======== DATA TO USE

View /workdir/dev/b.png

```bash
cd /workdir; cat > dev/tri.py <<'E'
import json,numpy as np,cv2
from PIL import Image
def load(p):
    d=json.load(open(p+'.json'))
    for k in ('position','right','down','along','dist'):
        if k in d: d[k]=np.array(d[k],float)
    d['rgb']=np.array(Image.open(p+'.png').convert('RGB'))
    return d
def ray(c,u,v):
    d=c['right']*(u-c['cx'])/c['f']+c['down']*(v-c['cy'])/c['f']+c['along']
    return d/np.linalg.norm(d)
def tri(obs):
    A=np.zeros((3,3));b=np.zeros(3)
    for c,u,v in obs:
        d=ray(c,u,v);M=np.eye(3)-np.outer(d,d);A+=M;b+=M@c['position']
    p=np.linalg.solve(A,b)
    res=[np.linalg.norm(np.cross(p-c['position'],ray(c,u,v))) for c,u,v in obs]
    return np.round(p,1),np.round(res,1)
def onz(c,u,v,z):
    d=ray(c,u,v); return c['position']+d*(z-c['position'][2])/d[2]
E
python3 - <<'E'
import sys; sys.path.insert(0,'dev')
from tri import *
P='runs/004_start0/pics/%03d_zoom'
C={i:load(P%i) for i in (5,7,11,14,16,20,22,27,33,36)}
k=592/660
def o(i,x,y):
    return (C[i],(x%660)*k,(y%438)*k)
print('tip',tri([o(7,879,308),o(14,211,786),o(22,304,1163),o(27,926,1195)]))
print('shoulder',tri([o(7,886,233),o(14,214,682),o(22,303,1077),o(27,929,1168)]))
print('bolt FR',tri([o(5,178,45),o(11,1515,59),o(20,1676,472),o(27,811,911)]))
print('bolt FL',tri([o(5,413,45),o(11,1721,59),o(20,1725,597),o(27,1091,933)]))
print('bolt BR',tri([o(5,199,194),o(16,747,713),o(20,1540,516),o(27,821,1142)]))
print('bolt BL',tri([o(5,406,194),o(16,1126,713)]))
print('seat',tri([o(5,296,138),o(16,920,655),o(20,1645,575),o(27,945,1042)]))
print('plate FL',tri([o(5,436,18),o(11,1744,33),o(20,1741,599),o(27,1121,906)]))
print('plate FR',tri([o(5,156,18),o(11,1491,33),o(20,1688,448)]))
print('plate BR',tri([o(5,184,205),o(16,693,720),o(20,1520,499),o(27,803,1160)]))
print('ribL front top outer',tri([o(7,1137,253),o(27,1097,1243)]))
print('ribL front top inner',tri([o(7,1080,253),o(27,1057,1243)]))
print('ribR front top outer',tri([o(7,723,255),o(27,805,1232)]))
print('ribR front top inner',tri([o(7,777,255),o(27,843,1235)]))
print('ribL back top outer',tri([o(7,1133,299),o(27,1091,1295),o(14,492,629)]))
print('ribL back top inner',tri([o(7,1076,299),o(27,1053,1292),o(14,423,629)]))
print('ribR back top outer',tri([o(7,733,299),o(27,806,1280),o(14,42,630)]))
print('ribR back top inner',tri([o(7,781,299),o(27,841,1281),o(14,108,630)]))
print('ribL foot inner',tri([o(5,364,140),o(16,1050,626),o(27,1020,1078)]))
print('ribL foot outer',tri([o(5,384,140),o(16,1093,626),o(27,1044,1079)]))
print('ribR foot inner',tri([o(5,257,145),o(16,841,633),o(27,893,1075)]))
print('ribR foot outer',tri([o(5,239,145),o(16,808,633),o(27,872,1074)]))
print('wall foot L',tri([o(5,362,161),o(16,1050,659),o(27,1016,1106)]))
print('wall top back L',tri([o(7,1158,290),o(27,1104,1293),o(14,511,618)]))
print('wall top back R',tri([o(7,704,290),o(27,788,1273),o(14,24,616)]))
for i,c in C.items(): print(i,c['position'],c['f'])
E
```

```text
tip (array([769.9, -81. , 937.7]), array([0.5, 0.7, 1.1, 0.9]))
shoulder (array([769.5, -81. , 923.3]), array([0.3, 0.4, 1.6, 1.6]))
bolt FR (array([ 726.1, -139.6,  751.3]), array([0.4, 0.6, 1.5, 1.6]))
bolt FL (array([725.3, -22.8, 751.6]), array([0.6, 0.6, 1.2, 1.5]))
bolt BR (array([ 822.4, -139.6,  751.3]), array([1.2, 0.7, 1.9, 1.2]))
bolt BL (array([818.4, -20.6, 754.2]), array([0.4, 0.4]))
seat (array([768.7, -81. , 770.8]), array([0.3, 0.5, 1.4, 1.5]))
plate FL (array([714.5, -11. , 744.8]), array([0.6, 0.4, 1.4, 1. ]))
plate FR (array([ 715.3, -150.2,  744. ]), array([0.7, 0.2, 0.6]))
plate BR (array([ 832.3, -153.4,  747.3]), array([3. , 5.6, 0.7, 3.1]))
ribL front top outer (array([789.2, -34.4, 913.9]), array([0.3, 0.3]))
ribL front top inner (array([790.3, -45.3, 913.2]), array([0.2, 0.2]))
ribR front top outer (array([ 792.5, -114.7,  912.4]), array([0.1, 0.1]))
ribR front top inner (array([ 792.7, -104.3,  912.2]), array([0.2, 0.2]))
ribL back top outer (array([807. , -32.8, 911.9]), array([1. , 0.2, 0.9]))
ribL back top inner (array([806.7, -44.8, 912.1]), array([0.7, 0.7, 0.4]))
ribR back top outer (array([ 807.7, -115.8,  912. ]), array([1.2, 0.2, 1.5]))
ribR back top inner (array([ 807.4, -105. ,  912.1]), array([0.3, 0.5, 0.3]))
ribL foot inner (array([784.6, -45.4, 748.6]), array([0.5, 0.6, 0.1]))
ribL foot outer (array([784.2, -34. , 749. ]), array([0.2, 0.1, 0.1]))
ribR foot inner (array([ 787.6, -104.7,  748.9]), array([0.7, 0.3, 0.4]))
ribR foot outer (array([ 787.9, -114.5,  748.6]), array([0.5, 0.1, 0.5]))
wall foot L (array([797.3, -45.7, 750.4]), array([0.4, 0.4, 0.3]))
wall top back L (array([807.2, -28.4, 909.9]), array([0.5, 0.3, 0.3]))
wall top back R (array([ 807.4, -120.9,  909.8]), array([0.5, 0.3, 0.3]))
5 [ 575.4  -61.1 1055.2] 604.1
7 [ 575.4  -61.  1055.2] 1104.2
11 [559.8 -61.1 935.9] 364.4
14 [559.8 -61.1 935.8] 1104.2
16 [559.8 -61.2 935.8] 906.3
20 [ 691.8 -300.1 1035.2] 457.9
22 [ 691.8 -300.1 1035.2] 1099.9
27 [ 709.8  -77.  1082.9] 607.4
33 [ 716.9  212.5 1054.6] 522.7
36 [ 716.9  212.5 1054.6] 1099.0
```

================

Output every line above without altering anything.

View /workdir/dev/b.png

```bash
cd /workdir; cat > dev/tri.py <<'E'
import json,numpy as np,cv2
from PIL import Image
def load(p):
    d=json.load(open(p+'.json'))
    for k in ('position','right','down','along','dist'):
        if k in d: d[k]=np.array(d[k],float)
    d['rgb']=np.array(Image.open(p+'.png').convert('RGB'))
    return d
def ray(c,u,v):
    d=c['right']*(u-c['cx'])/c['f']+c['down']*(v-c['cy'])/c['f']+c['along']
    return d/np.linalg.norm(d)
def tri(obs):
    A=np.zeros((3,3));b=np.zeros(3)
    for c,u,v in obs:
        d=ray(c,u,v);M=np.eye(3)-np.outer(d,d);A+=M;b+=M@c['position']
    p=np.linalg.solve(A,b)
    res=[np.linalg.norm(np.cross(p-c['position'],ray(c,u,v))) for c,u,v in obs]
    return np.round(p,1),np.round(res,1)
def onz(c,u,v,z):
    d=ray(c,u,v); return c['position']+d*(z-c['position'][2])/d[2]
E
python3 - <<'E'
import sys; sys.path.insert(0,'dev')
from tri import *
P='runs/004_start0/pics/%03d_zoom'
C={i:load(P%i) for i in (5,7,11,14,16,20,22,27,33,36)}
k=592/660
def o(i,x,y):
    return (C[i],(x%660)*k,(y%438)*k)
print('tip',tri([o(7,879,308),o(14,211,786),o(22,304,1163),o(27,926,1195)]))
print('shoulder',tri([o(7,886,233),o(14,214,682),o(22,303,1077),o(27,929,1168)]))
print('bolt FR',tri([o(5,178,45),o(11,1515,59),o(20,1676,472),o(27,811,911)]))
print('bolt FL',tri([o(5,413,45),o(11,1721,59),o(20,1725,597),o(27,1091,933)]))
print('bolt BR',tri([o(5,199,194),o(16,747,713),o(20,1540,516),o(27,821,1142)]))
print('bolt BL',tri([o(5,406,194),o(16,1126,713)]))
print('seat',tri([o(5,296,138),o(16,920,655),o(20,1645,575),o(27,945,1042)]))
print('plate FL',tri([o(5,436,18),o(11,1744,33),o(20,1741,599),o(27,1121,906)]))
print('plate FR',tri([o(5,156,18),o(11,1491,33),o(20,1688,448)]))
print('plate BR',tri([o(5,184,205),o(16,693,720),o(20,1520,499),o(27,803,1160)]))
print('ribL front top outer',tri([o(7,1137,253),o(27,1097,1243)]))
print('ribL front top inner',tri([o(7,1080,253),o(27,1057,1243)]))
print('ribR front top outer',tri([o(7,723,255),o(27,805,1232)]))
print('ribR front top inner',tri([o(7,777,255),o(27,843,1235)]))
print('ribL back top outer',tri([o(7,1133,299),o(27,1091,1295),o(14,492,629)]))
print('ribL back top inner',tri([o(7,1076,299),o(27,1053,1292),o(14,423,629)]))
print('ribR back top outer',tri([o(7,733,299),o(27,806,1280),o(14,42,630)]))
print('ribR back top inner',tri([o(7,781,299),o(27,841,1281),o(14,108,630)]))
print('ribL foot inner',tri([o(5,364,140),o(16,1050,626),o(27,1020,1078)]))
print('ribL foot outer',tri([o(5,384,140),o(16,1093,626),o(27,1044,1079)]))
print('ribR foot inner',tri([o(5,257,145),o(16,841,633),o(27,893,1075)]))
print('ribR foot outer',tri([o(5,239,145),o(16,808,633),o(27,872,1074)]))
print('wall foot L',tri([o(5,362,161),o(16,1050,659),o(27,1016,1106)]))
print('wall top back L',tri([o(7,1158,290),o(27,1104,1293),o(14,511,618)]))
print('wall top back R',tri([o(7,704,290),o(27,788,1273),o(14,24,616)]))
for i,c in C.items(): print(i,c['position'],c['f'])
E
```

```text
tip (array([769.9, -81. , 937.7]), array([0.5, 0.7, 1.1, 0.9]))
shoulder (array([769.5, -81. , 923.3]), array([0.3, 0.4, 1.6, 1.6]))
bolt FR (array([ 726.1, -139.6,  751.3]), array([0.4, 0.6, 1.5, 1.6]))
bolt FL (array([725.3, -22.8, 751.6]), array([0.6, 0.6, 1.2, 1.5]))
bolt BR (array([ 822.4, -139.6,  751.3]), array([1.2, 0.7, 1.9, 1.2]))
bolt BL (array([818.4, -20.6, 754.2]), array([0.4, 0.4]))
seat (array([768.7, -81. , 770.8]), array([0.3, 0.5, 1.4, 1.5]))
plate FL (array([714.5, -11. , 744.8]), array([0.6, 0.4, 1.4, 1. ]))
plate FR (array([ 715.3, -150.2,  744. ]), array([0.7, 0.2, 0.6]))
plate BR (array([ 832.3, -153.4,  747.3]), array([3. , 5.6, 0.7, 3.1]))
ribL front top outer (array([789.2, -34.4, 913.9]), array([0.3, 0.3]))
ribL front top inner (array([790.3, -45.3, 913.2]), array([0.2, 0.2]))
ribR front top outer (array([ 792.5, -114.7,  912.4]), array([0.1, 0.1]))
ribR front top inner (array([ 792.7, -104.3,  912.2]), array([0.2, 0.2]))
ribL back top outer (array([807. , -32.8, 911.9]), array([1. , 0.2, 0.9]))
ribL back top inner (array([806.7, -44.8, 912.1]), array([0.7, 0.7, 0.4]))
ribR back top outer (array([ 807.7, -115.8,  912. ]), array([1.2, 0.2, 1.5]))
ribR back top inner (array([ 807.4, -105. ,  912.1]), array([0.3, 0.5, 0.3]))
ribL foot inner (array([784.6, -45.4, 748.6]), array([0.5, 0.6, 0.1]))
ribL foot outer (array([784.2, -34. , 749. ]), array([0.2, 0.1, 0.1]))
ribR foot inner (array([ 787.6, -104.7,  748.9]), array([0.7, 0.3, 0.4]))
ribR foot outer (array([ 787.9, -114.5,  748.6]), array([0.5, 0.1, 0.5]))
wall foot L (array([797.3, -45.7, 750.4]), array([0.4, 0.4, 0.3]))
wall top back L (array([807.2, -28.4, 909.9]), array([0.5, 0.3, 0.3]))
wall top back R (array([ 807.4, -120.9,  909.8]), array([0.5, 0.3, 0.3]))
5 [ 575.4  -61.1 1055.2] 604.1
7 [ 575.4  -61.  1055.2] 1104.2
11 [559.8 -61.1 935.9] 364.4
14 [559.8 -61.1 935.8] 1104.2
16 [559.8 -61.2 935.8] 906.3
20 [ 691.8 -300.1 1035.2] 457.9
22 [ 691.8 -300.1 1035.2] 1099.9
27 [ 709.8  -77.  1082.9] 607.4
33 [ 716.9  212.5 1054.6] 522.7
36 [ 716.9  212.5 1054.6] 1099.0
```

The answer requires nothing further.